Ugh finally one of these I could solve with ease.
First, I wanted to suss out if it was a trick question, so I made two drawing - one of 3 squares where they shared as many sides as possible, and one where they shared no sides. The first involved 10 sticks, and the second involved 12, so I figured that if the original puzzle didn't have 10-12 sticks, then there was going to be some trick. Lo and behold, there were 12 sticks, which made the solution obvious - none of the squares could share a side.
So okay, they can't share a side, but I figured they could share a corner, so once you pick two of the existing squares the keep intact that _don't_ share a side, that leaves 4 free-standing sticks. Leave any 1 of the 4 be, use the remaining 3 to turn it into a square, and you've got your answer. Easy.
Altogether it couldn't have taken more than two minutes to solve.

I figured this out on my own after physically using matchsticks. I’m usually garbage at these lol.

I forgot to mention that it is not difficult to select the first stick to move because you can solve the puzzle with equal difficulty by starting with any of the 12 sticks. The difficulty comes with deciding where to place it. When you recognize the symmetry of the puzzle, and decide which of the last 4 remains, I think it's easier to pick up the last 3, then it's obvious where they go.
Another alternate way to solve it is after you've decided which two squares to remain, there are 4 shared corners from which to build the new square. Pick any one. Leave the sticks connected to it and build the last square from there. Done!

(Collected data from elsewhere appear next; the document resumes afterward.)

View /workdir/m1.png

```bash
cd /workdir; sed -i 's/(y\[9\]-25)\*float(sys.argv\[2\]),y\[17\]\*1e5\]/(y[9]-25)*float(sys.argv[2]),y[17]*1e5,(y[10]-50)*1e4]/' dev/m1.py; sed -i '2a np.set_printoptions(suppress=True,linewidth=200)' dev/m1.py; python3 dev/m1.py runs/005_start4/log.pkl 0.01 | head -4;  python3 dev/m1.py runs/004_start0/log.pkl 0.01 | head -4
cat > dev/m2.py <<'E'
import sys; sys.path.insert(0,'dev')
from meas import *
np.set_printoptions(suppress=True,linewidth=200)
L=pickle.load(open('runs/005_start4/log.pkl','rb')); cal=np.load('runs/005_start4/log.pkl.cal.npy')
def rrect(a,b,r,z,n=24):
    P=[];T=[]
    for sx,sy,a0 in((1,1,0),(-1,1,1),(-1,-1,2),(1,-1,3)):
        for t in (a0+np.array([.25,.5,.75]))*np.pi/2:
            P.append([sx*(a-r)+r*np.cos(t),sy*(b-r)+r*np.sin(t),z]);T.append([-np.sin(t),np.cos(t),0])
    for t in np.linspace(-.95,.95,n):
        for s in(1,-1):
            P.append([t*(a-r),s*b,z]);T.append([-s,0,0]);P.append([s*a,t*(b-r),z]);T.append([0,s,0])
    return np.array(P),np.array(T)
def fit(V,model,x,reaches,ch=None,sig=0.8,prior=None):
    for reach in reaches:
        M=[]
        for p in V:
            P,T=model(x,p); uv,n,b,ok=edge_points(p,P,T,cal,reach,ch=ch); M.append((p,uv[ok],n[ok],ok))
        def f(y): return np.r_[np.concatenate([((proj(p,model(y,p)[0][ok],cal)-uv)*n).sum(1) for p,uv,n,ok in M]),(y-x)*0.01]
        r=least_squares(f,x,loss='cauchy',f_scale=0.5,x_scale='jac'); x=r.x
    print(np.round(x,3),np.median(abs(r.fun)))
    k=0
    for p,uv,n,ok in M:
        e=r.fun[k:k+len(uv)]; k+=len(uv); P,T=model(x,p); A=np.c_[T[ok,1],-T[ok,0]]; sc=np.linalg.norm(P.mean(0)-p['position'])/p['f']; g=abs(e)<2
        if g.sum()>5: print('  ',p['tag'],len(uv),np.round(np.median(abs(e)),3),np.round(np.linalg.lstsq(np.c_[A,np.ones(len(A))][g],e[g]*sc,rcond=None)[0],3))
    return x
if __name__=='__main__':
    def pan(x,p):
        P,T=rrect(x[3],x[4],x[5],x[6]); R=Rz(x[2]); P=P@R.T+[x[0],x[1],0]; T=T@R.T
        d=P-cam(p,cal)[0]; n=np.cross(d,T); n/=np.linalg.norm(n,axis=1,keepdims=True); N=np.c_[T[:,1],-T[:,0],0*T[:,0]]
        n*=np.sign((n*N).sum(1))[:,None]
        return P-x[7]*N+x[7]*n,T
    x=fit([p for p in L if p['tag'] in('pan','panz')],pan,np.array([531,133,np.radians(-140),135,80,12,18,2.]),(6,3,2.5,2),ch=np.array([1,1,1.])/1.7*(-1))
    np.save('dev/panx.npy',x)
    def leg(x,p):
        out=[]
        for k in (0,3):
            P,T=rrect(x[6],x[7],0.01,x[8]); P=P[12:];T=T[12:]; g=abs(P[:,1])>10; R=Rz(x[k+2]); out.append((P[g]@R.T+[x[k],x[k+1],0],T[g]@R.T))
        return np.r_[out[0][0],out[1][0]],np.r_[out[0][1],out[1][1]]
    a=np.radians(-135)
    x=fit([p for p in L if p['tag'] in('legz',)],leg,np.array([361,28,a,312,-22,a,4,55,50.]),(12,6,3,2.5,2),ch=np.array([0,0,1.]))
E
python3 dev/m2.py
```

Since 12 sticks ÷ 3 squares = 4 sides, each square must not share a side or you will have extra sticks. You have too few moves to end up with completely separate squares. Therefore, squares must be joined at the corners. Of the 4 squares you start with, decide which two you want to leave untouched; either upper right and lower left or upper left and lower right. Of the 4 sticks left pick any one to leave and pick up the last 3 and make a square with it. Done! There are 8 ways to solve the puzzle but due to symetry, they reduce down to only one.

my god... the solution was so freaking simple. It took me a solid 20 minutes to figure out

can we have challenging puzzles again please?

I just moved corner sticks onto other sticks, then one of them again. Now there are 3 touching triangles with some sides made of 2 stick wall. Done-zo

Well, you need three squares, and you have twelve sticks which is enough to make three separate squares. So I suppose if you trying too move as few as possible the squares will have to be joined bu corners. so if you take two sticks away for one corner to move, you have 3 squares still, but if you take a stick away from the corner you two squares touching by corner, three sticks to move, and one stick that hasn't moved but isnt part of a square. Just take the three sticks you can move and put the down around the lone stick that hasnt moved in a way that only makes one square.
Also I remember the pirate on crash box bringing up a riddle like this when I was a kid. So that helps.

since the problem is poorly defined, you could just toss 2 corner sticks and be left with 3 squares. thus "re-moving" 2 sticks. nothing in the rules prevent it.

You can also reason that if the perimeter of the 3 squares is 3x4=12 and you have 12 sticks in total then it follows that the 3 squares can only touch in the corners so you reach one of the 2 solutions and just select the sticks to move from the original configuration.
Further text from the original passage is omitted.